Godrej Consumer Products Ltd (GCPL) today said it had entered into an agreement to acquire Nigerian beauty brand Tura. The deal size was not disclosed but industry sources said it could be worth Rs 400-500 crore.

The current management will stay in charge of Tura, which generates annual turnover of $50 million.

Other Indian companies like Wipro, Dabur and Marico are believed to have been in race, as many of them have been trying to increase their presence in Africa, where income levels and product choices of consumers are similar to those in India. In India, scope for inorganic growth is limited as there are not many targets that are attractive and available.

 

“Tura helps us leapfrog in our endeavour to build a pan-African presence for our core categories such as personal wash and hair care,” GCPL Chairman Adi Godrej said in a statement. This acquisition follows the company’s acquisitions of the Rapidol in 2006 and Kinky in 2008 in South Africa. Both are hair care brands.

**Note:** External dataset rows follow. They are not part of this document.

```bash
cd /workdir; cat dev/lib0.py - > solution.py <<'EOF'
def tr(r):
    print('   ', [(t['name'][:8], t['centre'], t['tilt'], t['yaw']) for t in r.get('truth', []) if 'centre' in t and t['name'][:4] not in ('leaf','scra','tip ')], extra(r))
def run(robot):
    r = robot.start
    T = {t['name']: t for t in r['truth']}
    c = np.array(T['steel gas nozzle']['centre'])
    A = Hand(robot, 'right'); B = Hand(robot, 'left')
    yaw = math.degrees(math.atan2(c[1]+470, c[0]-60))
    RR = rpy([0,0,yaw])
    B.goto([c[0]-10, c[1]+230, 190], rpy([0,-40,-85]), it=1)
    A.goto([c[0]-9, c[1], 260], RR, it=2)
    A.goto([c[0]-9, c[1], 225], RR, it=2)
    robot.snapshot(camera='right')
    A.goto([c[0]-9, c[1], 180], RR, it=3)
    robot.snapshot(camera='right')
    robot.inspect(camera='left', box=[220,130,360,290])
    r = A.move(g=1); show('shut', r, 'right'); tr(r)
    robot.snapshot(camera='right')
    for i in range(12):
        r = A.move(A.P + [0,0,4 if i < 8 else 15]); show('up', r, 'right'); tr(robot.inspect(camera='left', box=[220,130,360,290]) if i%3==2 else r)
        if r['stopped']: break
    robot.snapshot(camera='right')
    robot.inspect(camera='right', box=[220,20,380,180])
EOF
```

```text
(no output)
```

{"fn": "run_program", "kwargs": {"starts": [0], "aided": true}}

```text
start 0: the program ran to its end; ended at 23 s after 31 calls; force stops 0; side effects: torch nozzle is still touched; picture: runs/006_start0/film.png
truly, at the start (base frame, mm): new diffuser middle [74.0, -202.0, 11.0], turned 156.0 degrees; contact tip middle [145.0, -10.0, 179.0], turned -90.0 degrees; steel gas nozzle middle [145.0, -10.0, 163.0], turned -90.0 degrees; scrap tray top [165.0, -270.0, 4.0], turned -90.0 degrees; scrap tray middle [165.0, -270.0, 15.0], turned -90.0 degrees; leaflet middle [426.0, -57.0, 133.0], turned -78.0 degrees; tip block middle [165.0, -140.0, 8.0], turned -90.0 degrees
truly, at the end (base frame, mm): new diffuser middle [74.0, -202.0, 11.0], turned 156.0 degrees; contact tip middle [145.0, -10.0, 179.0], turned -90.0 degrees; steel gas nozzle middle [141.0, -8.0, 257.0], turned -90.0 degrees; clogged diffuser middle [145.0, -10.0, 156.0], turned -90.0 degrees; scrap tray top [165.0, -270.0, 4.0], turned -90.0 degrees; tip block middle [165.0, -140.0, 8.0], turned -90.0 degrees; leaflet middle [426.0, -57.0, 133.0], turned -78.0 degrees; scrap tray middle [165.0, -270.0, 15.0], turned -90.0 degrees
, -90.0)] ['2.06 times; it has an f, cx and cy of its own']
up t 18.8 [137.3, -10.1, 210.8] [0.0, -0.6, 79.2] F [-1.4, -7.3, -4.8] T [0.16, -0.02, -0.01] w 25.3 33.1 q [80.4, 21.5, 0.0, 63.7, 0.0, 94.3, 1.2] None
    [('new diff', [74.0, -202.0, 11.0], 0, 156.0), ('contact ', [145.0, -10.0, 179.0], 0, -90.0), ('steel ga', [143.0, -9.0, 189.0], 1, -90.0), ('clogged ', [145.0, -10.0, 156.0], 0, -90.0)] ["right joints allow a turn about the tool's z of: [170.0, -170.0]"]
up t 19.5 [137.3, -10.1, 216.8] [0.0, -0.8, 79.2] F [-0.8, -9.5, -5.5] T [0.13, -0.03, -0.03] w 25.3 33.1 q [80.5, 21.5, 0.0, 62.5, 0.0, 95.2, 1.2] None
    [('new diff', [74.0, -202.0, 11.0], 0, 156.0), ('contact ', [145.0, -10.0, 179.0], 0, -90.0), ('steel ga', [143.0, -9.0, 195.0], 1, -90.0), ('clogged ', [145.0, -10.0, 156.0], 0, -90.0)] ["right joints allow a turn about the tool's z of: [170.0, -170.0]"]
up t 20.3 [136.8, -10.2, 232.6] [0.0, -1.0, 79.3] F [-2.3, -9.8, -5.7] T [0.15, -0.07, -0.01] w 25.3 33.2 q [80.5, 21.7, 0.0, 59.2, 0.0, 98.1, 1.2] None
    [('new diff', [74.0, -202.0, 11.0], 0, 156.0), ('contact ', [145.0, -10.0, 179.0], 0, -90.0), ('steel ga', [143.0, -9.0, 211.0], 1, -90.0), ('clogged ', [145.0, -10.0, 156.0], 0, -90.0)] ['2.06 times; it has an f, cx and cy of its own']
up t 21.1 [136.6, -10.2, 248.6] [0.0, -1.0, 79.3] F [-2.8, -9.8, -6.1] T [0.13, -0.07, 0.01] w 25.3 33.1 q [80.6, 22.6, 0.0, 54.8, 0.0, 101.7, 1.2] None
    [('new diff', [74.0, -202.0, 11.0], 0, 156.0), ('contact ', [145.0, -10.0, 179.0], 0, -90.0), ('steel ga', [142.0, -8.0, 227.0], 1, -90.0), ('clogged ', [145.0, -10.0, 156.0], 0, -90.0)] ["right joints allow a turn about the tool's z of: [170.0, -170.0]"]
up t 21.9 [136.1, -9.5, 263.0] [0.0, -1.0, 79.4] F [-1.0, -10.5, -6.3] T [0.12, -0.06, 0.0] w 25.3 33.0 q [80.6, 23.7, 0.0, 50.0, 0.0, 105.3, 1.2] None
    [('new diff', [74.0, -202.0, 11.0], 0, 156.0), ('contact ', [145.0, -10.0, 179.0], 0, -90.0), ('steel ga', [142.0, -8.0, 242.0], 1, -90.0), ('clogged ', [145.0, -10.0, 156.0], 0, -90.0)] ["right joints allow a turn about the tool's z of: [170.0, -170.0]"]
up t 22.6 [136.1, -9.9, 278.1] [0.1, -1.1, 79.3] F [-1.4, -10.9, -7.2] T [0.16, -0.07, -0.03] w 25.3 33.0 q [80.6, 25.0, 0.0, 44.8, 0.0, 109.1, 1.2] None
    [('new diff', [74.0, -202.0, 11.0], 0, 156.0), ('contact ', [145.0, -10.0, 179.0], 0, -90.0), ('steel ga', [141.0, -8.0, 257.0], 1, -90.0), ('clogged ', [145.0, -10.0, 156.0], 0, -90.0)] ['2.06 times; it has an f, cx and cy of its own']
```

Tura is a subsidiary of UK-based personal care company Lornamead, which last year sold its Yardley business to Wipro Consumer Care & Lighting.

Tura has a strong presence in Africa’s skincare market with a range of products like soaps, moisturising lotions and toners. Its medicated soap is among the top three in its category in Nigeria.

“We expect the transaction to provide a tremendous platform for value creation in West Africa,” said Dalip Sehgal, GCPL’s managing director. “...we are committed to delighting the African consumer with our portfolio of superior quality products at affordable prices.”